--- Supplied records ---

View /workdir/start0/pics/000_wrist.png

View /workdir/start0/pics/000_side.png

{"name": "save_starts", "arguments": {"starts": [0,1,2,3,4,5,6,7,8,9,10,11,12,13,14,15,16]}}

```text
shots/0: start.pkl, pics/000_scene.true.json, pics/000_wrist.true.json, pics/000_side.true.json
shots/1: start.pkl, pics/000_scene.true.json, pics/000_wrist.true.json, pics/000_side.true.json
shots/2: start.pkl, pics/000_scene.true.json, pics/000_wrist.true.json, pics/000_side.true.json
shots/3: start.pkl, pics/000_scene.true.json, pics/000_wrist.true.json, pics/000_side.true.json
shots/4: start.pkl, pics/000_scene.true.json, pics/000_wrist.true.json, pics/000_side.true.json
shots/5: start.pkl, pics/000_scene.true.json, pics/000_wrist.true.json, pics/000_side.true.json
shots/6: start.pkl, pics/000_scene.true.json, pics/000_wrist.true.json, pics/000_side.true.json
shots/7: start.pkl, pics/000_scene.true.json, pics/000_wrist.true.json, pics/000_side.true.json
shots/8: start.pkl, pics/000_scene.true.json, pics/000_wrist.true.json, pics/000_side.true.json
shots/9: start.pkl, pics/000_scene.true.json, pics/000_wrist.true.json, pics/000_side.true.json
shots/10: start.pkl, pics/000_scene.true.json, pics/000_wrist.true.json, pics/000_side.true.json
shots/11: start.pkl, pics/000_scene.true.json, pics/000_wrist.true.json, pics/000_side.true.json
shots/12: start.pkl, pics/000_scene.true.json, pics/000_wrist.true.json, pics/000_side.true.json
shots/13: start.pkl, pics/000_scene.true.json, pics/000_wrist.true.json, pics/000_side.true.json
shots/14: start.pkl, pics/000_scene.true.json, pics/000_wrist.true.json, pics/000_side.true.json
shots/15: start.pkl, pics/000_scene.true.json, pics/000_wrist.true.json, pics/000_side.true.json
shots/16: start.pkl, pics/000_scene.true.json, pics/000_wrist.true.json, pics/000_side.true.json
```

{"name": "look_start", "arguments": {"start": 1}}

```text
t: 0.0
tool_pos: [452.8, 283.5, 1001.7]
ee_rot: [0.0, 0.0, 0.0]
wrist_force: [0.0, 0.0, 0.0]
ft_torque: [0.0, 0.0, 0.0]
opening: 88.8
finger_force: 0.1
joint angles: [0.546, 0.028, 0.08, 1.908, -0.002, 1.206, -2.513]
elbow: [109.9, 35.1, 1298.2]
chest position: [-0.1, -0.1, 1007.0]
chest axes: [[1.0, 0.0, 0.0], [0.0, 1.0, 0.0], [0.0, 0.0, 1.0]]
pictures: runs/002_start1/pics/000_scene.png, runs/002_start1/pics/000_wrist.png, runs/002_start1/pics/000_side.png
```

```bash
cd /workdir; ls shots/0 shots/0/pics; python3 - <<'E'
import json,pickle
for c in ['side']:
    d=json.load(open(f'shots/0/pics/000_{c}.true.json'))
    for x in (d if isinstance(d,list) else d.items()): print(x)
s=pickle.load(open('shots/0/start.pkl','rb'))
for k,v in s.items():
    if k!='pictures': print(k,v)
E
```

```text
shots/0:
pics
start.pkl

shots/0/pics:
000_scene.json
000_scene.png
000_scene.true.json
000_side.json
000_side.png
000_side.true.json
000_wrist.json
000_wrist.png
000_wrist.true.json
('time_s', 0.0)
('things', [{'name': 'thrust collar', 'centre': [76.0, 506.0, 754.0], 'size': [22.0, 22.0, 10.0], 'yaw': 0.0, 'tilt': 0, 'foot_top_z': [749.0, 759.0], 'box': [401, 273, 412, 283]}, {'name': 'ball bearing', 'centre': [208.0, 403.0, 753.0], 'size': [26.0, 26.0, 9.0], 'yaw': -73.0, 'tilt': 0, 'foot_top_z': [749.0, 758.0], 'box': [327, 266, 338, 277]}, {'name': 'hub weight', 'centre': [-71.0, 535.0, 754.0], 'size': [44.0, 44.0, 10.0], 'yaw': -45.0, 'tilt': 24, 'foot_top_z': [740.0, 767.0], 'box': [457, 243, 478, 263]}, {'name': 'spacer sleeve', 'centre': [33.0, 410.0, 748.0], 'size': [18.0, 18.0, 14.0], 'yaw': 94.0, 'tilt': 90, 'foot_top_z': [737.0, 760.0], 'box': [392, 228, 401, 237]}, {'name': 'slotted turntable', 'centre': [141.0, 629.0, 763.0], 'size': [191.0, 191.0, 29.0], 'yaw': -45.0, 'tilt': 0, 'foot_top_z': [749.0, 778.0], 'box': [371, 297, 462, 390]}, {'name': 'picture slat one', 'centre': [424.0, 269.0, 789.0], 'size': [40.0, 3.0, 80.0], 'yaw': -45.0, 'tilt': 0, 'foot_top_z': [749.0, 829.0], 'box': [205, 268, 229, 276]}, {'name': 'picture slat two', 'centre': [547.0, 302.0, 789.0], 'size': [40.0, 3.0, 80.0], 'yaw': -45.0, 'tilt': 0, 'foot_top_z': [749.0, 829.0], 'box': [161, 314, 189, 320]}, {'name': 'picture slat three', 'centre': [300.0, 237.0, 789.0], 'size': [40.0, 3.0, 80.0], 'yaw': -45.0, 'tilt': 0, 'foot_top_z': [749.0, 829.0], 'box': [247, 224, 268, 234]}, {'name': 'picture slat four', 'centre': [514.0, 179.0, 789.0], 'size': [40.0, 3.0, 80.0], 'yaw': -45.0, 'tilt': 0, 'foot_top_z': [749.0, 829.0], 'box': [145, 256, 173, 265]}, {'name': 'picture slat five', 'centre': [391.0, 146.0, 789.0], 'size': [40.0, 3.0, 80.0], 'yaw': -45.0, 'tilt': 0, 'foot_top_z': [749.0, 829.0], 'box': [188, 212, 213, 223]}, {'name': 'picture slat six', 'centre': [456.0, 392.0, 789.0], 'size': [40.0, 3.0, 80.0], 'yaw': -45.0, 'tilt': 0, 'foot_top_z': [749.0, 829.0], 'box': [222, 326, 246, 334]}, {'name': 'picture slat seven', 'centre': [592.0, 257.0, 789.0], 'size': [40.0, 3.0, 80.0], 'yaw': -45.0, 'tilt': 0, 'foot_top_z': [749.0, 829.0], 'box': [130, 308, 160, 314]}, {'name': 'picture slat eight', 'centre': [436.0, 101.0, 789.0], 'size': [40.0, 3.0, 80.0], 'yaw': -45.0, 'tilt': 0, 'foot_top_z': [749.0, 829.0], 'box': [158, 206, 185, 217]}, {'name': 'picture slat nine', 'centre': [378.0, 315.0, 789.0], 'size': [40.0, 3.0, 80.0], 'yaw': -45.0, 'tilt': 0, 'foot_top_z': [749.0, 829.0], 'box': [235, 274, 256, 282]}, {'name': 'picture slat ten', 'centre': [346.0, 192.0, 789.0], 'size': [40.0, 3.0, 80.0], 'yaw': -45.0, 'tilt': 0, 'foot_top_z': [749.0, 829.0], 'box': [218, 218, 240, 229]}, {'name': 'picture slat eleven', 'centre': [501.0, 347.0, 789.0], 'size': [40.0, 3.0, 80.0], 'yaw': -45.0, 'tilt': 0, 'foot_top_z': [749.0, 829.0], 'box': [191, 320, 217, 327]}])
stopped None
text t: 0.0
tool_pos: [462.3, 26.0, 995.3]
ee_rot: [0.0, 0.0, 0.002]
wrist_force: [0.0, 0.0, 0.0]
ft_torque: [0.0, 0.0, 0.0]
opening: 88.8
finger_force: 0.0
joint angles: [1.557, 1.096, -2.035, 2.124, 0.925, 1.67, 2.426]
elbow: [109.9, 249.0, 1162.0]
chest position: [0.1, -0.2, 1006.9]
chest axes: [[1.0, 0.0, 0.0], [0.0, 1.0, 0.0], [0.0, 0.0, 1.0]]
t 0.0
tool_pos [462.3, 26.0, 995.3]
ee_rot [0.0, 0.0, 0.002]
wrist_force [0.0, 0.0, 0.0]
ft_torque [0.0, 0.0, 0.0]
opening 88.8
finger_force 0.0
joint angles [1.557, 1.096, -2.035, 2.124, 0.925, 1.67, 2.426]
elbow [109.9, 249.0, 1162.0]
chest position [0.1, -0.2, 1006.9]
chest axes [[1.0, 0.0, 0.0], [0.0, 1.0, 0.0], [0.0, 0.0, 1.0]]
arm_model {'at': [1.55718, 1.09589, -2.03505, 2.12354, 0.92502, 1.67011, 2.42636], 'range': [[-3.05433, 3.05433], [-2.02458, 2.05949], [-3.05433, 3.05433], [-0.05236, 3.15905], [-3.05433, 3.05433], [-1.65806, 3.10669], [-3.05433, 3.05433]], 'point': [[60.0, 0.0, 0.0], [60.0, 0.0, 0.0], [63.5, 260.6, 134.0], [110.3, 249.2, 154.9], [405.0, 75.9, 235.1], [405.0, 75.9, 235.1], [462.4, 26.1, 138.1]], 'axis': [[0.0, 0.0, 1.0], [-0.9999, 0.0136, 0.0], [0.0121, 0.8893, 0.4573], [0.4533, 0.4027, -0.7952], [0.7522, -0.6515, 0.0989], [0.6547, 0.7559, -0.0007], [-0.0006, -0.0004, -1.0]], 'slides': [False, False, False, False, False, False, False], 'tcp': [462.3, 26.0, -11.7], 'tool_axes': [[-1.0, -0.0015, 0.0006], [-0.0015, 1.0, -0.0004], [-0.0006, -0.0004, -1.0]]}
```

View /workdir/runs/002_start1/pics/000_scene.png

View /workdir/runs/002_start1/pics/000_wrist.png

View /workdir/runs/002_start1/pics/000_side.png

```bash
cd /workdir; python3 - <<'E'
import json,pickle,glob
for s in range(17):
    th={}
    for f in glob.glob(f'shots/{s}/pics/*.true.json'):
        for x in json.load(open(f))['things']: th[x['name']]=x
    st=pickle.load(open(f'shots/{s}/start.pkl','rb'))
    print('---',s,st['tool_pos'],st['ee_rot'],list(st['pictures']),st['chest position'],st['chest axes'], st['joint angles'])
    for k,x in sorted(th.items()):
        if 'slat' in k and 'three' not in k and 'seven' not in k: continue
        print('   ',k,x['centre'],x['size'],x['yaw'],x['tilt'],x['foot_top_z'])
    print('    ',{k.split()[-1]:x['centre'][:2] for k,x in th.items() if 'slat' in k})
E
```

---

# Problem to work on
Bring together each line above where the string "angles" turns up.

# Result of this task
joint angles: [0.546, 0.028, 0.08, 1.908, -0.002, 1.206, -2.513]
joint angles: [1.557, 1.096, -2.035, 2.124, 0.925, 1.67, 2.426]
joint angles [1.557, 1.096, -2.035, 2.124, 0.925, 1.67, 2.426]
    print('---',s,st['tool_pos'],st['ee_rot'],list(st['pictures']),st['chest position'],st['chest axes'], st['joint angles'])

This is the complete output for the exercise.